There's the apprentices of course.

Meaning the Watch doesn't have apprentices? 

Hmmm, generally true I suppose, although it's easy to imagine someone like Donal Noye taking one.  (Certainly the Watch would be better off, post ASOS, if he had.) There's also this:

Quote

Glass, Jon mused, might be of use here. Castle Black needs its own glass gardens, like the ones at Winterfell. We could grow vegetables even in the deep of winter. The best glass came from Myr, but a good clear pane was worth its weight in spice, and green and yellow glass would not work as well. What we need is gold. With enough coin, we could buy 'prentice glassblowers and glaziers in Myr, bring them north, offer them their freedom for teaching their art to some of our recruits. That would be the way to go about it.

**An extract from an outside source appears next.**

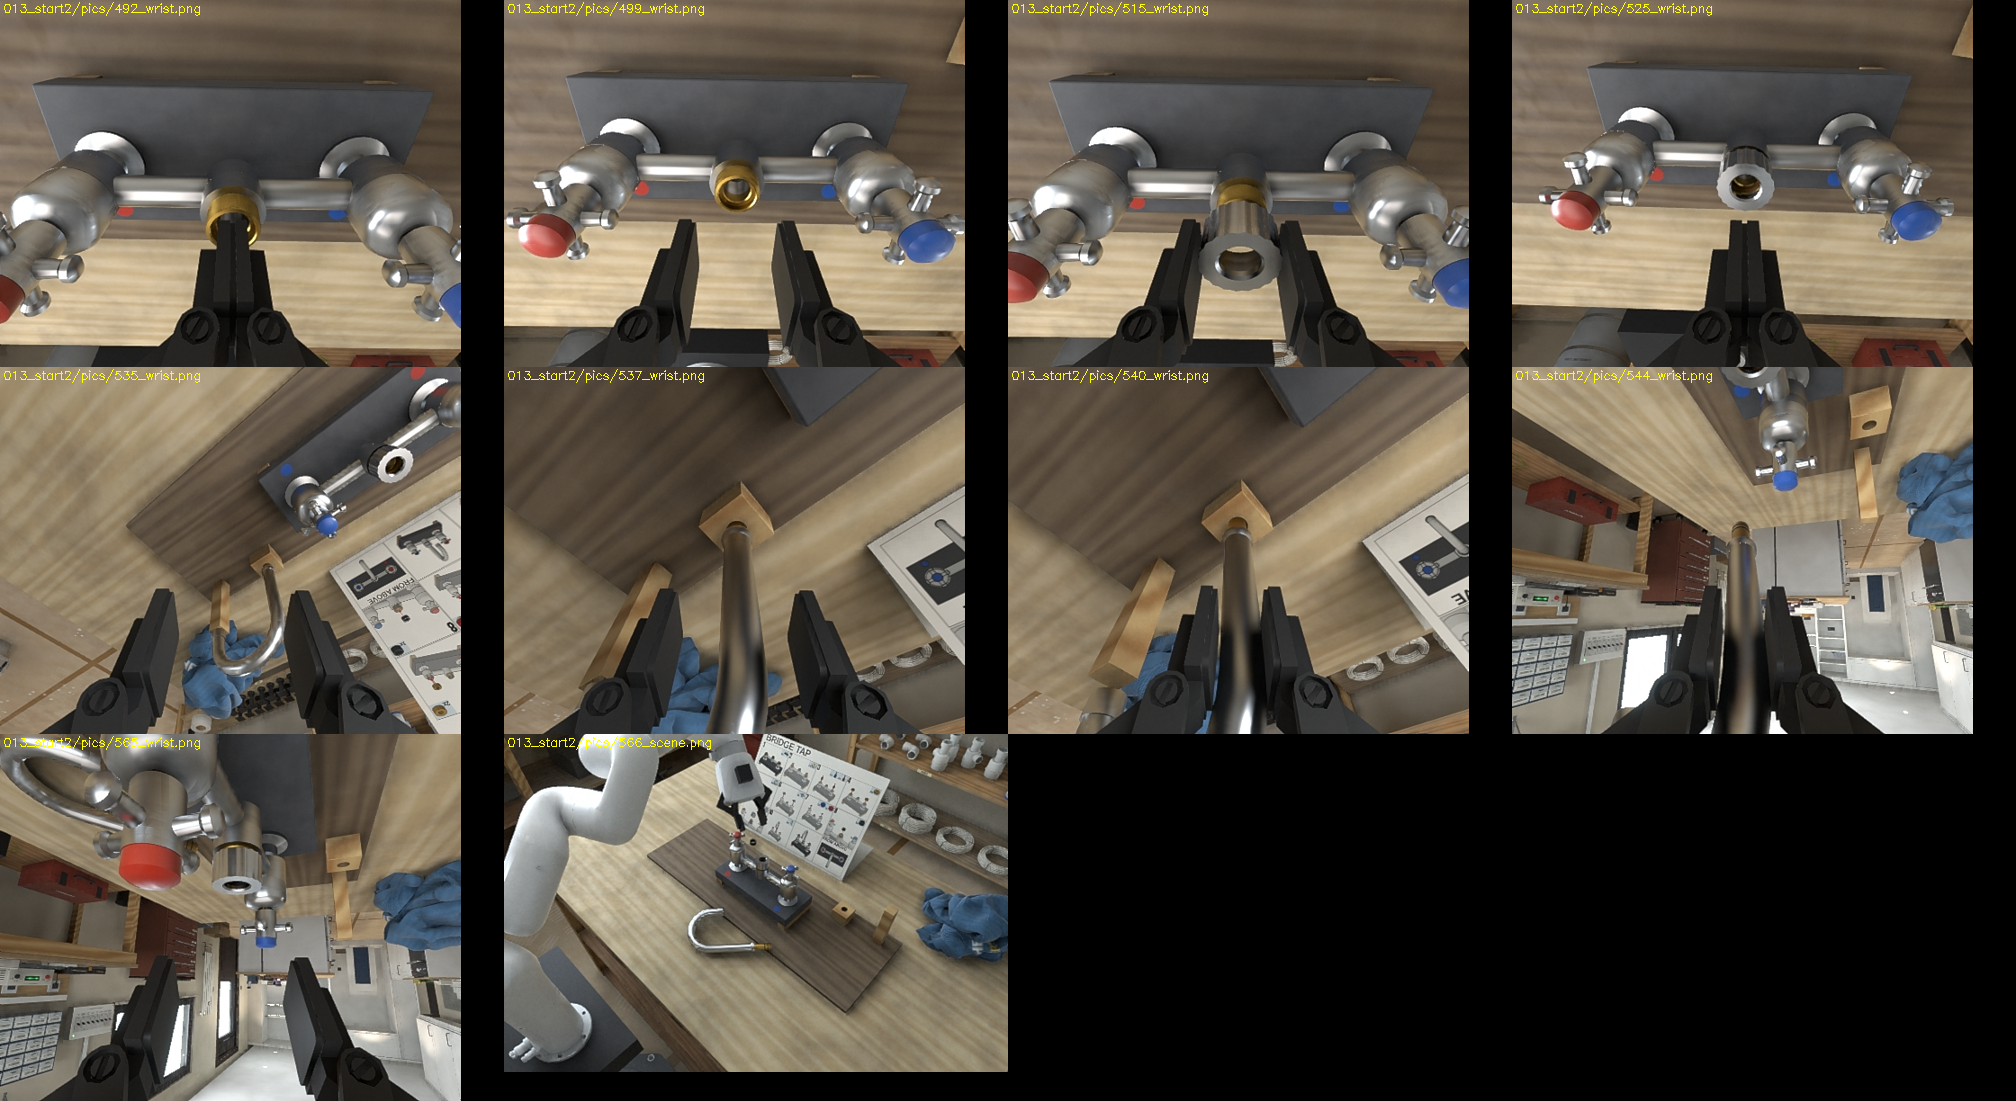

So the 'prentices in the story might only have been there temporarily.  Similarly:

33 minutes ago, Black Crow said:

The Watch is pledged to take no part in the affairs of the realm, yet King Sherrit called down his curse on the Andals of old; conversely the Rat King was cursed for breaking the guest right extended to an Andal king - a guest not a prisoner.

We can explain this by guessing royalty was simply visiting the Wall, like Queen Alysanne did about 200 years before the story took place. 

35 minutes ago, Black Crow said:

I'm suggesting they took over the castle and may not have been the original owners

This is actually plausible to me because I think it's likely Moat Cailin changed hands multiple times in just that way, in ancient days.  Not just from group to group, but across cultures.

There is also this ACOK passage:

Quote

 

It was said that the Fist had been a ringfort of the First Men in the Dawn Age. "An old place, and strong," Thoren Smallwood said.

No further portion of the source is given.